What You Need to Know About Your Metabolism to Lose Weight

Anyone trying to lose weight should be interested in the mechanism of the human body and how it works in order to shed those excess pounds.

Here’s welcome news: You may have inherited your mom’s slow-mo metabolism, but you’re not stuck with it. New research shows you can trick your body into burning calories more efficiently, especially if you hit the gym.

One of the most important parts of the human body (particularly when it comes to losing weight) is your metabolism. The speed of your metabolism directly affects your ability to burn fat. Understanding the basics may help get you on the path to a healthier and slimmer you.

How Does Your Metabolism Work?

Glucose metabolism

Your muscle cell contains mitochondria, which are microscopic organelles (cell bodies) that burn fuel. This is considered your metabolism. In addition, the muscle cell includes intramyocellular lipids, also known as fat. According to one of America’s leading advocates for health and nutrition, Dr. Neal Barnard, the cell is delighted to have fat present because, if food ever becomes scarce, that fat can be used for fuel.

Simply put, get rid of fat so it does not slow down your metabolism. “How do I get rid of the fat to speed up my metabolism?” That is a good – and valid – question.

Here Are 5 Simple Steps To Help You Get On That Fat Burning Journey.

1. H2O – Drink more of it: Water is so important on so many levels. Drink it first thing in the morning with half a squeezed lemon either warm or room temperature. This signature drink will help flush out some toxins and help your metabolism going. Continue to drink water throughout the day because it helps get the nutrients into your system. Water is simple and very cleansing. Aim for ½ your bodyweight in ounces daily. It sounds like a lot more than it actually is!
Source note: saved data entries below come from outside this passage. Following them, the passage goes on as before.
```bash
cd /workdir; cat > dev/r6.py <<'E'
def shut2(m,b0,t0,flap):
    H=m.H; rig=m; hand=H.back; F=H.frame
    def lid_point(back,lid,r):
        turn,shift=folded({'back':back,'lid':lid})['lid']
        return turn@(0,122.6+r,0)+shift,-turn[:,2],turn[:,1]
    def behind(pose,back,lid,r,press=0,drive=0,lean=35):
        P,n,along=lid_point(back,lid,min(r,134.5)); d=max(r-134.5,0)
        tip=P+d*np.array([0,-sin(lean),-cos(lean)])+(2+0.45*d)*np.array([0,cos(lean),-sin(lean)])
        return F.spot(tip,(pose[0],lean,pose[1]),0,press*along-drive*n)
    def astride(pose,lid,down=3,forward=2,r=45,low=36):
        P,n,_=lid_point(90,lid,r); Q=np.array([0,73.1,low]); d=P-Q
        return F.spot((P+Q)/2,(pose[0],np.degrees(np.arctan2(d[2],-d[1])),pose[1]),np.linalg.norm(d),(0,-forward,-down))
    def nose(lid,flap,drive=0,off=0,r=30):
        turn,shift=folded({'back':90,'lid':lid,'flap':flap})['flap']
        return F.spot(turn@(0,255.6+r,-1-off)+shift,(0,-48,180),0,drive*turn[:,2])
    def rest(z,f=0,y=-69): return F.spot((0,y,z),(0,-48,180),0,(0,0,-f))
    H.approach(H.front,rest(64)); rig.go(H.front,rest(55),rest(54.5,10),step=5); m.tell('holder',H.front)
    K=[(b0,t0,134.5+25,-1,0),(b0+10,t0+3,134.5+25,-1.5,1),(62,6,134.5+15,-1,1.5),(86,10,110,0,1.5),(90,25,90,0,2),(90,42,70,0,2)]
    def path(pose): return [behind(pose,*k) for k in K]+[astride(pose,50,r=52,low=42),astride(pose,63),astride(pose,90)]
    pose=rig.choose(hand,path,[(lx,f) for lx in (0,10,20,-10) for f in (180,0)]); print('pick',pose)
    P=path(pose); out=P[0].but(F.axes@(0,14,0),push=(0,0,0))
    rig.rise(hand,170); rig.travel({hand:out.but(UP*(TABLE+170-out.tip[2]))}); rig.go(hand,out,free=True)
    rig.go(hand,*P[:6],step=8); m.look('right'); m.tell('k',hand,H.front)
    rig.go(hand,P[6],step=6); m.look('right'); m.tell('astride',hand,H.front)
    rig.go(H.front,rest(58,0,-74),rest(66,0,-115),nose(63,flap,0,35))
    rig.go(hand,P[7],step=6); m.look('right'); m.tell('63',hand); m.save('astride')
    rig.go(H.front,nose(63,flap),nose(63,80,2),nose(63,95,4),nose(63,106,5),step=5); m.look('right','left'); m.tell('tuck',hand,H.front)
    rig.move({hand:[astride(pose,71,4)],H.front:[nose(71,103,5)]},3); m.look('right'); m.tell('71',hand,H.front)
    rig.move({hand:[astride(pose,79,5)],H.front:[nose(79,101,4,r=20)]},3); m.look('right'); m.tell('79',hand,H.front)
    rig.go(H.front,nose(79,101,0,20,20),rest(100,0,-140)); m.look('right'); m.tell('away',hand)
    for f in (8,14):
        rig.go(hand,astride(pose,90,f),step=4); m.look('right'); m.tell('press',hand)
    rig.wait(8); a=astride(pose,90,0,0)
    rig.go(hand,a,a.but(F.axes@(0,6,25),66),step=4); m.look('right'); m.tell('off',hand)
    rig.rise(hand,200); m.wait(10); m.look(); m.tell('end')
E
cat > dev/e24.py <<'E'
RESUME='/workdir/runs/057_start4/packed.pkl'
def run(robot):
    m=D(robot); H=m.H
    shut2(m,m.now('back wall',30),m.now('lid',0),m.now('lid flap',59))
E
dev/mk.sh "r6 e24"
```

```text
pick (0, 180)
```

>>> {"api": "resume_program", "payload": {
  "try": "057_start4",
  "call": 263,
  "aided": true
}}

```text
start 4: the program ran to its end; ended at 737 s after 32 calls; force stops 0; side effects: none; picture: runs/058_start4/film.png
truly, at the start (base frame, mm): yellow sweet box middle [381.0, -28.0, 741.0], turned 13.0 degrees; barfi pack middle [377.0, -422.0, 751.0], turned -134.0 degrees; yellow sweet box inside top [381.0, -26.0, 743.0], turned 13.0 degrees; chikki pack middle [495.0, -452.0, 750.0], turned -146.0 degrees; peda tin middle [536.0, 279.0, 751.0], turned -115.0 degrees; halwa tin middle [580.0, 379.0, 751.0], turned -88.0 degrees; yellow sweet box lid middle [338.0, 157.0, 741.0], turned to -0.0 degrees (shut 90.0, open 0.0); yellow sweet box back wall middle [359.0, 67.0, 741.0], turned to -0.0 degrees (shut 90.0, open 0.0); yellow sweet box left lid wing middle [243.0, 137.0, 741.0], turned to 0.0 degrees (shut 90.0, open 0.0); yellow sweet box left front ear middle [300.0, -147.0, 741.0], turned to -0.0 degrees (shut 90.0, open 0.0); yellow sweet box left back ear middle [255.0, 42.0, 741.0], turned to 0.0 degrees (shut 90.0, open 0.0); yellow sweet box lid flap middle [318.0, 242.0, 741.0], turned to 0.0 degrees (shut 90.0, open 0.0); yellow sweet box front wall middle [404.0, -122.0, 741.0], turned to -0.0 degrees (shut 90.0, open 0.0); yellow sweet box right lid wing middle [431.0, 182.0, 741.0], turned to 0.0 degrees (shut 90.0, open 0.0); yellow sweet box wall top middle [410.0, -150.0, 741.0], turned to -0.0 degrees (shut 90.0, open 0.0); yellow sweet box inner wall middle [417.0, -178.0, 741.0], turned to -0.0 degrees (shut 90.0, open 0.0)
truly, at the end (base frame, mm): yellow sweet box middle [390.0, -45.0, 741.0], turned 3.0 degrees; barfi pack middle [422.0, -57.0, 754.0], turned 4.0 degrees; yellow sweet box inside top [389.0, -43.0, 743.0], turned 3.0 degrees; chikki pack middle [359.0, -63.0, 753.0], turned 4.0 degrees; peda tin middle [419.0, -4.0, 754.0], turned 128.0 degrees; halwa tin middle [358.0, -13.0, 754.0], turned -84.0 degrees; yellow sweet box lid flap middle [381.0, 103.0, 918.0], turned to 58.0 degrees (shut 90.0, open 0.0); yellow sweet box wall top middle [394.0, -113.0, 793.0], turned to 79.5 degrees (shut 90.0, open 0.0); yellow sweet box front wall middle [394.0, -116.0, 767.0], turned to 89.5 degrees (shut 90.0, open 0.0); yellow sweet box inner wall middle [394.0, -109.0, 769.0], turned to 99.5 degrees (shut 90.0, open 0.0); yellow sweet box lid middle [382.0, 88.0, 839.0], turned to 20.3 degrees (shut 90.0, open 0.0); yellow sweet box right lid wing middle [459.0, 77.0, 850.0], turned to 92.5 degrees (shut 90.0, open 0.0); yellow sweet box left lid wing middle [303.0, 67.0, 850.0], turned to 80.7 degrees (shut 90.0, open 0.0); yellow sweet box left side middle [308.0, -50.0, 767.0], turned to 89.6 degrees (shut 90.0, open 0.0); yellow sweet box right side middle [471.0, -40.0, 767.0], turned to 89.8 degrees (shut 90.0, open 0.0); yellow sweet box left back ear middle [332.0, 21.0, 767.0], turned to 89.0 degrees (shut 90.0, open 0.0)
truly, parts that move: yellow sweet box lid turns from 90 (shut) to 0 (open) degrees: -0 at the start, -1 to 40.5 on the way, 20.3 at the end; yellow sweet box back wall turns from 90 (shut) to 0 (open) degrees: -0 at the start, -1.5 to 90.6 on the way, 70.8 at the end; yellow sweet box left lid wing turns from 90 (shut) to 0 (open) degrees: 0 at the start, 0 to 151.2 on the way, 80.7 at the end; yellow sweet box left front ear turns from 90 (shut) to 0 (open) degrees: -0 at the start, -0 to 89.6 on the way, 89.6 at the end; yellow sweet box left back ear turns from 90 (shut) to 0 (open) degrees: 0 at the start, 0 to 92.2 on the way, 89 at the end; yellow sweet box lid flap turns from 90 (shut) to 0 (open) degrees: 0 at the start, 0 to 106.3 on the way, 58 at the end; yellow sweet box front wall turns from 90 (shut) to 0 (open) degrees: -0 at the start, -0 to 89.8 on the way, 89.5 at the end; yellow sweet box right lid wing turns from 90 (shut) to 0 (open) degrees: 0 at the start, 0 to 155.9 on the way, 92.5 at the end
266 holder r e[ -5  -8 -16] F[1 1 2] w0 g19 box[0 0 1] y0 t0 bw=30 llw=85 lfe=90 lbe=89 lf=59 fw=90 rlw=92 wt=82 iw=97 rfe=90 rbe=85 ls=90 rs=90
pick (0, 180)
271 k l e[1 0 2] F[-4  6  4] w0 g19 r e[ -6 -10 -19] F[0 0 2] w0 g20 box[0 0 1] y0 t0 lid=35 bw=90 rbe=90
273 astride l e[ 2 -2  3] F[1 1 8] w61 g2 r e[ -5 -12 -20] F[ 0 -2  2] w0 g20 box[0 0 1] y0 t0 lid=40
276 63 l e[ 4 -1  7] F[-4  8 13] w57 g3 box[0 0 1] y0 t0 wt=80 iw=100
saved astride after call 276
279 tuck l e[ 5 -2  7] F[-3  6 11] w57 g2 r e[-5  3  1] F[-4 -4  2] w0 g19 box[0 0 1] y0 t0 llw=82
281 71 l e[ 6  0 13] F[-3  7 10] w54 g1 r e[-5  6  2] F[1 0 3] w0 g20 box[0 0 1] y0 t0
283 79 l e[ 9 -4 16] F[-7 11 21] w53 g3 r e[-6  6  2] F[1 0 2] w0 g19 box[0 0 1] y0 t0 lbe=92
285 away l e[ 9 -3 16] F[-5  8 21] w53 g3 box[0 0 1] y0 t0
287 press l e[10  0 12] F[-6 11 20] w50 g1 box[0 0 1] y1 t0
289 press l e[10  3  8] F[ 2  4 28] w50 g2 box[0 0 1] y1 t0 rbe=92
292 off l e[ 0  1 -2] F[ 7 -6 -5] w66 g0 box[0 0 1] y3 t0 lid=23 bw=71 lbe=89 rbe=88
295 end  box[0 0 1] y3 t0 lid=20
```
2. Chew, chew, chew: I know this sounds simple, but very few people actually chew their food. The longer you chew your food, the less work your digestive system has to do. Chewing food slowly engages the saliva in your mouth to make a mouthful almost like a liquid. This will allow the nutrients to go straight into the bloodstream faster, giving your metabolism a jump! Some recommend chewing 100 times per bite, but I want to be reasonable, so start off small by making sure you chew at least 20 times per bite and work your way up to 50. *Bonus: The longer your chew, the faster you will feel full. Therefore, less eating.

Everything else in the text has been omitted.